Pyura doppelgangera, the doppelganger cunjevoi, is a tunicate that lives in coastal waters of Australasia attached to rocks or artificial structures.

==Distribution==
This species is particularly common in Tasmania. It has also been reported from South Gippsland, Victoria (Port Welshpool and Port Albert), South Australia (Adelaide) and the extreme north of New Zealand's North Island. Genetic data from rapidly mutating microsatellites indicate that the species is native to Tasmania and that all non-Tasmanian populations were introduced through human activities during the period of European settlement. The invasion success of the introduced populations varies depending on the presence of suitable substrates. While the species is rapidly expanding its range in New Zealand (where rocky shore habitat is continuous), the invasion of South Australia has stalled because the region mostly has sandy beaches, and settlement is limited to artificial structures.

==Description==
Pyura doppelgangera usually does not grow taller than about 50–60 mm. It has a brown tunic that has sand embedded in it.

==Taxonomy==
Pyura doppelgangera is a member of the "P. stolonifera species complex", which includes at least five species of large, solitary ascidians that are all often incorrectly referred to as P. stolonifera in the literature. It shares a recent ancestor with P. praeputialis, a larger species commonly referred to a "cunjevoi" or "cunjie", which is common in coastal areas of the south-eastern Australian mainland and which is a non-indigenous species in Antofagasta, Chile.

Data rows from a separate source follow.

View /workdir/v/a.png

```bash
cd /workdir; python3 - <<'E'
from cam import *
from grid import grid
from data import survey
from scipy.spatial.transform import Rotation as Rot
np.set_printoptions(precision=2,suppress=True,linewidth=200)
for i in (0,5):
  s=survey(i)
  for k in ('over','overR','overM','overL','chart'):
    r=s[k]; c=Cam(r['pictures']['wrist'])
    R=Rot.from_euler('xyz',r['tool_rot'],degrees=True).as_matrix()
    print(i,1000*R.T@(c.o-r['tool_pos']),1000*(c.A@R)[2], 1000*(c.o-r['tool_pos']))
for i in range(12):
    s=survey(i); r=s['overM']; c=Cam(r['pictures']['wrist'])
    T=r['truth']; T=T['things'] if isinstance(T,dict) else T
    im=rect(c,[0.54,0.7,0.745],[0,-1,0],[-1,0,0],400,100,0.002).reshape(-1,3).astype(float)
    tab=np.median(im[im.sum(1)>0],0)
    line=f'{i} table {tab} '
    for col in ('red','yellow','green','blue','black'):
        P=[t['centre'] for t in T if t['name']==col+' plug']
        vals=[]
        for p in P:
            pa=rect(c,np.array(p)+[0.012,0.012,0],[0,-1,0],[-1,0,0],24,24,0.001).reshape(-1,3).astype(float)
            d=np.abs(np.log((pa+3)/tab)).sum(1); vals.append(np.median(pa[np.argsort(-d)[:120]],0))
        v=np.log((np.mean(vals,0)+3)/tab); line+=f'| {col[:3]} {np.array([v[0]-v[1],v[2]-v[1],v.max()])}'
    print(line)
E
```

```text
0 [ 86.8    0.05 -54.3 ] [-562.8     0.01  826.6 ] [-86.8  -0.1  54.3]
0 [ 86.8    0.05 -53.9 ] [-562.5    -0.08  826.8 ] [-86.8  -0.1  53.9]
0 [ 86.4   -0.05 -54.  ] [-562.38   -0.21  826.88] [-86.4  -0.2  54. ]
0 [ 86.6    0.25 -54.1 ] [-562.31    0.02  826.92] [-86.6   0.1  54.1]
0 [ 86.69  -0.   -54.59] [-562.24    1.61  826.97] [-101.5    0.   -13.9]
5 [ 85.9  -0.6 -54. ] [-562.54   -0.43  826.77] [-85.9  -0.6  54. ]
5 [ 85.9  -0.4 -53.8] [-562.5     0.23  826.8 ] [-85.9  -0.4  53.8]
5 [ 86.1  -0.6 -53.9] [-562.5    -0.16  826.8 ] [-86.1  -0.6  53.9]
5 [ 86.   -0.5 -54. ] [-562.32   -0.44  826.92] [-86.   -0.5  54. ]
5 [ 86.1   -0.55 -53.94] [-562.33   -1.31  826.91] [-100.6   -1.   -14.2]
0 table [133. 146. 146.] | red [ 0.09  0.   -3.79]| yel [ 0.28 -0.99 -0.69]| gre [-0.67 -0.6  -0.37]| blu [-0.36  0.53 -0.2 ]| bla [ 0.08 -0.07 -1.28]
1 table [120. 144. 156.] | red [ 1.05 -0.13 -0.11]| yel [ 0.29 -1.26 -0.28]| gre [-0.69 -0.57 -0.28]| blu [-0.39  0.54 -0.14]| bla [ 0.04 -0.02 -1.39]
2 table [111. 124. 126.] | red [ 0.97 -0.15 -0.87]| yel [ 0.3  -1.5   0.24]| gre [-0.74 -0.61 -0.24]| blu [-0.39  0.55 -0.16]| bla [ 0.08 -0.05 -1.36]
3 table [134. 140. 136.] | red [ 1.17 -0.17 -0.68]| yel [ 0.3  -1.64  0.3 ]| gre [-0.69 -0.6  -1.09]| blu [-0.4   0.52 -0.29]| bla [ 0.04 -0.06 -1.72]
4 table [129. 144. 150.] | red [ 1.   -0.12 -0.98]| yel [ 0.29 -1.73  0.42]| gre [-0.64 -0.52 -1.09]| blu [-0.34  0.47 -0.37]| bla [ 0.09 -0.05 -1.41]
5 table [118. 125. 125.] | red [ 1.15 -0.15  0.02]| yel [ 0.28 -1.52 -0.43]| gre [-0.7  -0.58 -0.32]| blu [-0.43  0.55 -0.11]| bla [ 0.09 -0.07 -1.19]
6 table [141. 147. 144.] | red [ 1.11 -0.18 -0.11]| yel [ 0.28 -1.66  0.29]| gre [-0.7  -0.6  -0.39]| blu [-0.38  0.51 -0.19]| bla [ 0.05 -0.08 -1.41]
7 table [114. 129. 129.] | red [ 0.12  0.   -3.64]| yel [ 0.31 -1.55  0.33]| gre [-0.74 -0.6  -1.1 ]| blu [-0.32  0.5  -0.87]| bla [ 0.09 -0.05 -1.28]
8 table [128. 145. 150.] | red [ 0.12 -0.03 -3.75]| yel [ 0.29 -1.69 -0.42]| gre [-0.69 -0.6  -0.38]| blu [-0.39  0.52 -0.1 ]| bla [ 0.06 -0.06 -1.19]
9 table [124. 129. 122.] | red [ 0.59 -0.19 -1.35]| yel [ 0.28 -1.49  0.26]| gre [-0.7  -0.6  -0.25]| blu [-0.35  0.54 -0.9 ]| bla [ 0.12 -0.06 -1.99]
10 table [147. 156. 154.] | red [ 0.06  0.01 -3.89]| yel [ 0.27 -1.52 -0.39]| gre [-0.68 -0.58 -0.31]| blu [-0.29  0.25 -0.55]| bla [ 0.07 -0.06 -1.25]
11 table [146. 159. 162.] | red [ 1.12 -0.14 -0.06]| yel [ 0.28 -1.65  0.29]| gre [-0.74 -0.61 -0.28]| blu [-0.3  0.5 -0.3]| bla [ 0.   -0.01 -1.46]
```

Although a difference exists regarding the maximum body size of these closely related species, they are indistinguishable externally. Genetic methods have recovered the two species as highly distinct evolutionary lineages.

==Etymology==
The species is named Pyura doppelgangera after the German word Doppelgänger, which in its narrowest sense means "look-alike" (i.e. somebody who closely resembles somebody else). The name reflects the difficulty in distinguishing this species from P. praeputialis because of their very similar morphology.